Y: No, I was born in Toyohashi, and I still live there. I come to
Okazaki by train every day.
E: What are your hobbies?
Y: Eh? What kind of interview is this?!
E: A bad one. Hobbies?
Y: Umm, I like driving...computers too. And Sushi.
E: Driving? You mean racing?
Y: [laughs] No, just driving to nice places, you know, in the
countryside, the beach, stuff like that.
E: Sushi? What is your favourite type?
Y: Uni [sea urchin], I guess. And egg. and ikura [large fish roe].
E: Eclectic. The most expensive and the cheapest. Any other hobbies?
Y: Ah, Onsen.

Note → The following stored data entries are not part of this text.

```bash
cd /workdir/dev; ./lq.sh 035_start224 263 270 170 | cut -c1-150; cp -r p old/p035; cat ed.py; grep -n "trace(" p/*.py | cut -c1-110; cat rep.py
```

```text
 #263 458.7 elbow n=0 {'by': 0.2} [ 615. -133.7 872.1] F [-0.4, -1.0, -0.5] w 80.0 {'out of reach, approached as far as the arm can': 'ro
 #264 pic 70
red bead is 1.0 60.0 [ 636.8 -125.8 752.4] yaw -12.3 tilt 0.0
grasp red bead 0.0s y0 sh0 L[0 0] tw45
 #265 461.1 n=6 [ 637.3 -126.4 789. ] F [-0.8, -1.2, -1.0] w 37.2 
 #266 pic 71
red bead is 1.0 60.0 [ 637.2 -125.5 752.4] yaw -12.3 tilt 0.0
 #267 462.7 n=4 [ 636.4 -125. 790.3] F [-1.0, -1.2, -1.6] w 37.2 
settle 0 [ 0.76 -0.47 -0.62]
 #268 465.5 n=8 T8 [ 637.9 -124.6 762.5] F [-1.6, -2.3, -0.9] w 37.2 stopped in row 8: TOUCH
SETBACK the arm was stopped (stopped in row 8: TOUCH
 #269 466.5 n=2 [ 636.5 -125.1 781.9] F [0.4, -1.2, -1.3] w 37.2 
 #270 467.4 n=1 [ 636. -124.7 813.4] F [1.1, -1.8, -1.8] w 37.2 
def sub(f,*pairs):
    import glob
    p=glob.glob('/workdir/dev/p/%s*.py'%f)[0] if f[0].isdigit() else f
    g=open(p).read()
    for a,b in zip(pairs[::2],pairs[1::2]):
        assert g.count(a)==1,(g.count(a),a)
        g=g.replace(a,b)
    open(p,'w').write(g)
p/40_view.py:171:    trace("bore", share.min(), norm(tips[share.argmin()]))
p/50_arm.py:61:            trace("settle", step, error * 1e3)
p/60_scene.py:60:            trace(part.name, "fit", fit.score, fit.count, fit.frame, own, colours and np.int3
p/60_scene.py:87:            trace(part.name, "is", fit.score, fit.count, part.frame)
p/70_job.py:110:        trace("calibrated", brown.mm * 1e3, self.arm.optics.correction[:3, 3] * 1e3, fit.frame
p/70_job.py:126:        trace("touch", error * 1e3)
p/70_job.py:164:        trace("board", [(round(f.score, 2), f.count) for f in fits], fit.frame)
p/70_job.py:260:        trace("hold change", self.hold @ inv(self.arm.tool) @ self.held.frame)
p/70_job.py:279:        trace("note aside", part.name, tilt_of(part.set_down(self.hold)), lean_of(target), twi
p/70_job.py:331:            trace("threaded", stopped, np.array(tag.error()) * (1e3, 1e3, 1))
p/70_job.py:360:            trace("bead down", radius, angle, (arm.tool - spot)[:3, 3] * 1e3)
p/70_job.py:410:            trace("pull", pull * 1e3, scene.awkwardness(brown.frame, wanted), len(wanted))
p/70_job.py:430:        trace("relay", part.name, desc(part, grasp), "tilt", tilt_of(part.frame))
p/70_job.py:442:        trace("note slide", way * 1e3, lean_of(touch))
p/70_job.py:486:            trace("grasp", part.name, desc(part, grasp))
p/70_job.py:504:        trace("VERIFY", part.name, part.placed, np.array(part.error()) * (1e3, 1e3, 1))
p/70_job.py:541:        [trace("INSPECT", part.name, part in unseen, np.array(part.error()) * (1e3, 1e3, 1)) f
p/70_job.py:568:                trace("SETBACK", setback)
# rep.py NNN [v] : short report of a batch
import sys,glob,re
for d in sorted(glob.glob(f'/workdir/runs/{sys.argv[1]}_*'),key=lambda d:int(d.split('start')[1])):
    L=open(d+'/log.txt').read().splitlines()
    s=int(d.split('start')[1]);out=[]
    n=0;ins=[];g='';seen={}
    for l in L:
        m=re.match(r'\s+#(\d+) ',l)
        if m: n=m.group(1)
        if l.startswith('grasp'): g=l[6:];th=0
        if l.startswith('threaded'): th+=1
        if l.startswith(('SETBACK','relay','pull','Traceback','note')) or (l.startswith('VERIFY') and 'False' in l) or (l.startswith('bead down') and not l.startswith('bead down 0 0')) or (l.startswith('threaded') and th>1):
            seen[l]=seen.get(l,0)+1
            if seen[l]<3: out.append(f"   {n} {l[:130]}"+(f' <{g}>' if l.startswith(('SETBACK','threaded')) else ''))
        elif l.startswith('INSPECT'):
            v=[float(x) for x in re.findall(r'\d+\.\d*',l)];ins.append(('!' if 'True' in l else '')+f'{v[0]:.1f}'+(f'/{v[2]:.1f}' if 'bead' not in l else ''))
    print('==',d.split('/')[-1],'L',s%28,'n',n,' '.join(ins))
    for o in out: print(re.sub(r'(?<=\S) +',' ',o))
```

I like onsen [hot springs]. It's such a good feeling -
hot water helps you relax, and then you can always eat such good
sushi at an onsen.
E: What languages do you speak?
Y: Japanese, and a little English.
E: Where did you learn English?
Y: I worked in New Zealand, in Auckland, for two years - 1996 and 97.
I taught Japanese children in a school for expat Japanese children
there, and taught Japanese outside the school.
E: Where did you live during that time?
Y: I lived in a homestay. Well, more of a student hostel, I guess.
There were two other foreigners as well, and the couple that we
lived with. I really enjoyed it - I think that living with a family
is the best way to learn a language.
E: So, what is your reason for teaching Japanese?
Y: Meeting people from all over the world is fun, and also very
interesting. Also, seeing other people's images of Japan, the way
that they see Japan, and learning about the culture that they come
from is really interesting. It makes you think about your own
culture and way of life.
E: What was your worst experience to date?
Y: When people don't come to school, for whatever reason, when they
lose the will to study; it makes you question what you are doing,
whether you are doing something wrong.
E: And the best?
Y: Keeping in touch with people after they graduate, seeing people
who can't say a word of Japanese when they arrive learn, and then
hearing of the things that they can do with the Japanese that
they've learnt. That makes you feel really good.